Uranio: un acuerdo de suministro entre Kazatomprom e India abre nuevas preguntas en Argentina

El acuerdo de Kazatomprom refleja un mercado del uranio en ajuste y aporta contexto al avance del proyecto Amarillo Grande y la discusión energética nacional.

Kazatomprom es actualmente el mayor productor mundial de uranio.

Kazatomprom es actualmente el mayor productor mundial de uranio.

Kazatomprom.kz

El acuerdo de suministro masivo de uranio entre la estatal kazaja Kazatomprom y el Departamento de Energía Atómica de India vuelve a poner sobre la mesa una discusión que en Argentina aparece de manera intermitente: el rol del país dentro de un mercado nuclear que empieza a tensionarse por el crecimiento de la demanda energética global.

La operación, que según la compañía representa más del 50% del valor de sus activos contabilizados y requerirá aprobación accionaria, se inscribe en un contexto donde los contratos de largo plazo vuelven a ganar peso en la industria nuclear. Analistas internacionales advierten que el sector atraviesa un “segundo renacimiento nuclear”, con proyecciones de déficit estructural entre oferta y demanda hacia los próximos años.

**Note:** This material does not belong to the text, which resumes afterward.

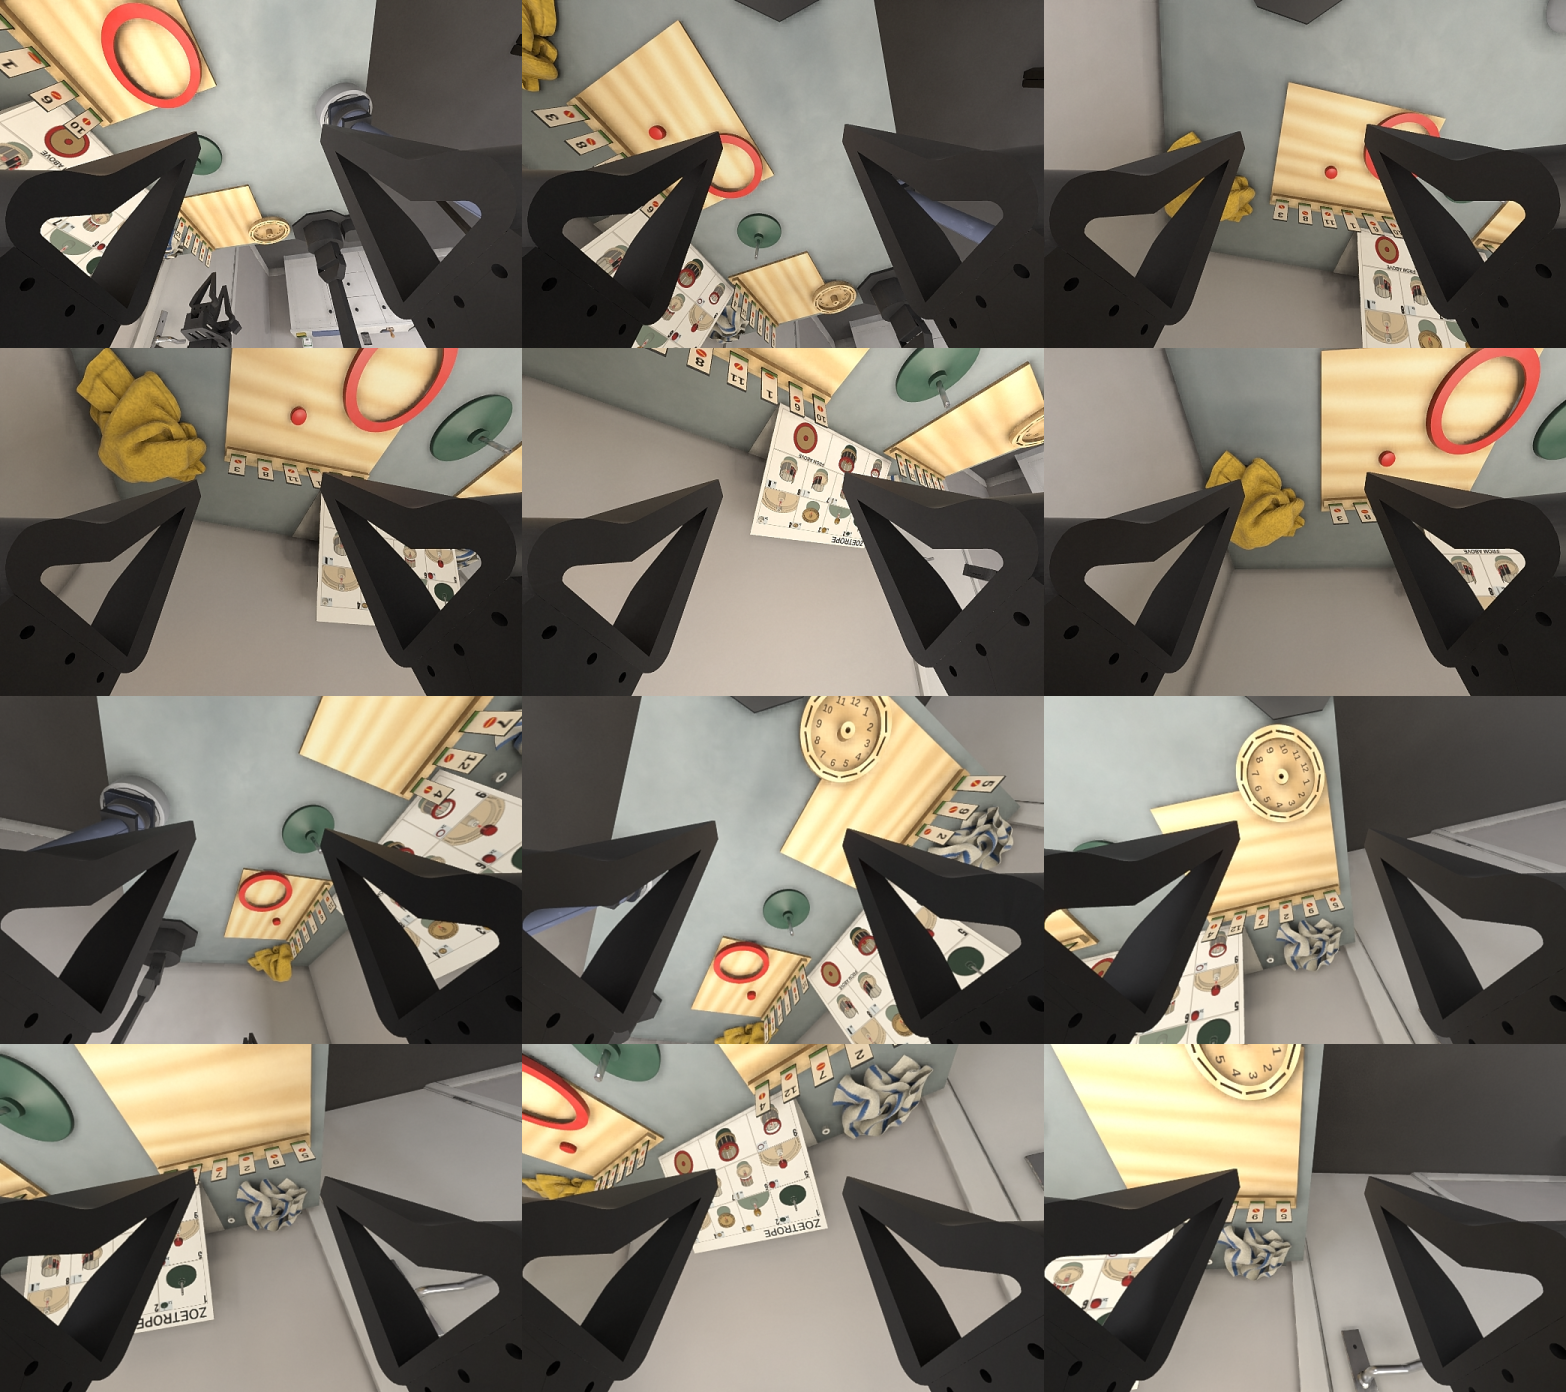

Un mercado más cerrado y nuevas búsquedas de suministro

Kazatomprom es actualmente el mayor productor mundial de uranio y concentra cerca del 20% de la producción global. La firma proyecta incrementar su output durante 2026, pero aun así el mercado podría seguir ajustado por el crecimiento sostenido de programas nucleares en Asia y Europa.

En términos estratégicos, acuerdos de gran escala como el alcanzado con India suelen reducir el volumen disponible en el mercado spot y empujar a los compradores a diversificar proveedores. Esa dinámica abre interrogantes sobre el rol que podrían tener países con tradición nuclear pero baja producción reciente, entre ellos Argentina.

Argentina: tradición nuclear sin desarrollo minero reciente

El país cuenta con una historia consolidada en tecnología nuclear civil -centrales operativas, capacidad científica y organismos regulatorios activos- pero su producción primaria de uranio permanece limitada desde hace décadas. Proyectos históricos como Sierra Pintada, en Mendoza, o Cerro Solo, en Chubut, suelen reaparecer en el debate público cada vez que el precio internacional del mineral muestra señales de recuperación o cuando el mercado global anticipa tensiones de abastecimiento.

En ese contexto, la consolidación de contratos bilaterales entre grandes productores y potencias emergentes funciona como un indicador indirecto: mientras los grandes actores aseguran suministro a largo plazo, otras jurisdicciones vuelven a ser observadas por su potencial geológico y su estabilidad institucional.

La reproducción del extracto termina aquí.